Das Leichtkontakt-Kickboxen ist eine Vorstufe zum Vollkontakt-Kickboxen. Hierbei werden die Techniken zwar explosiv und kraftvoll ausgeführt aber eben nicht mit voller Kraft. Die Techniken sollen nur mit leichtem Kontakt treffen. Es werden nur saubere und kontrollierte Techniken gewertet. Der Kampf wird im Gegensatz zum Semi-Kontakt-Kickboxen auch nach einem Treffer fortgesetzt. Es wird also mit Ausnahme der geregelten Unterbrechungen durchgekämpft.

Vollkontakt-Kickboxen

Die Techniken dürfen beim Vollkontakt-Kickboxen, wie der Name schon sagt, mit voller Kraft ausgeführt werden. Wie beim klassischen Boxen wird der Kampf in einem Boxring ausgetragen.

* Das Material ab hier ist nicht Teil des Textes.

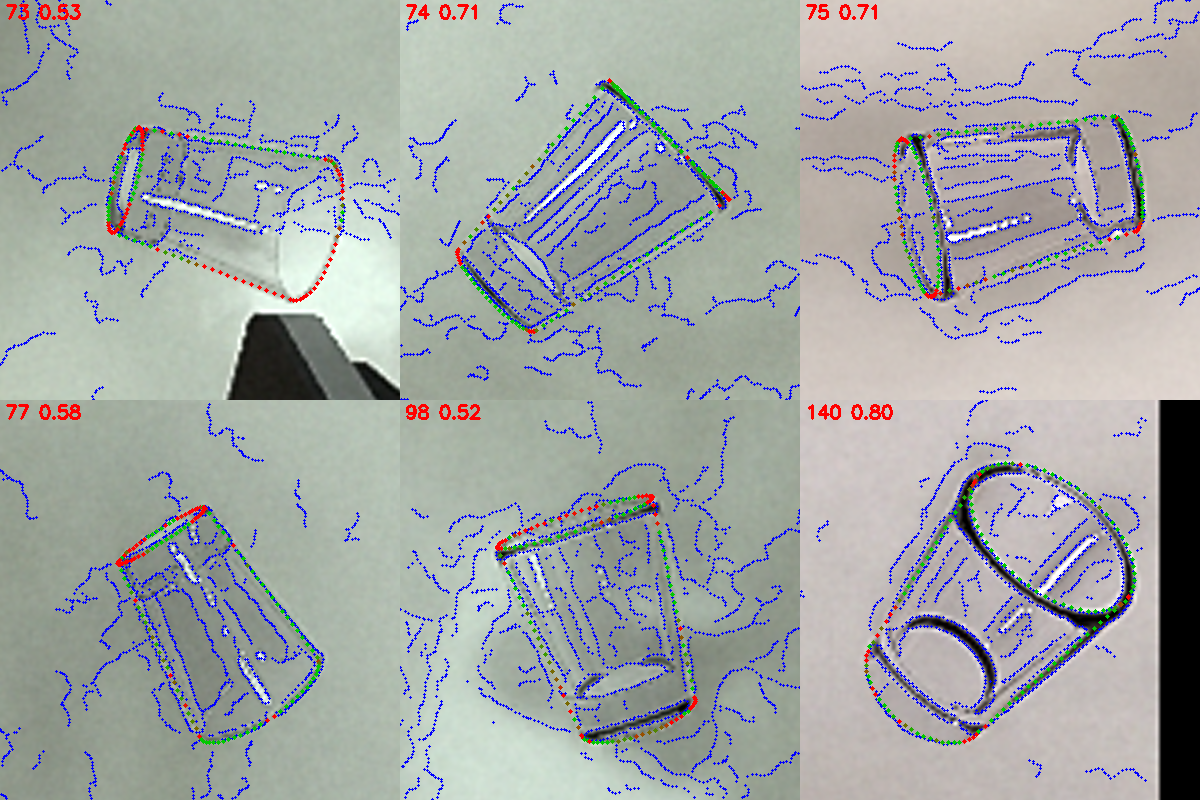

Im Amateurbereich werden 3 Runden a 2 Minuten gekämpft. Im Profibereich werden bis zu 10 Runden ausgetragen. Geleitet wird der Kampf vom Ringrichter und von drei Punktrichtern, die ihre Wertung auf Punktzetteln notieren. Der Kampf wird entweder durch KO oder durch eine Punktewertung entschieden.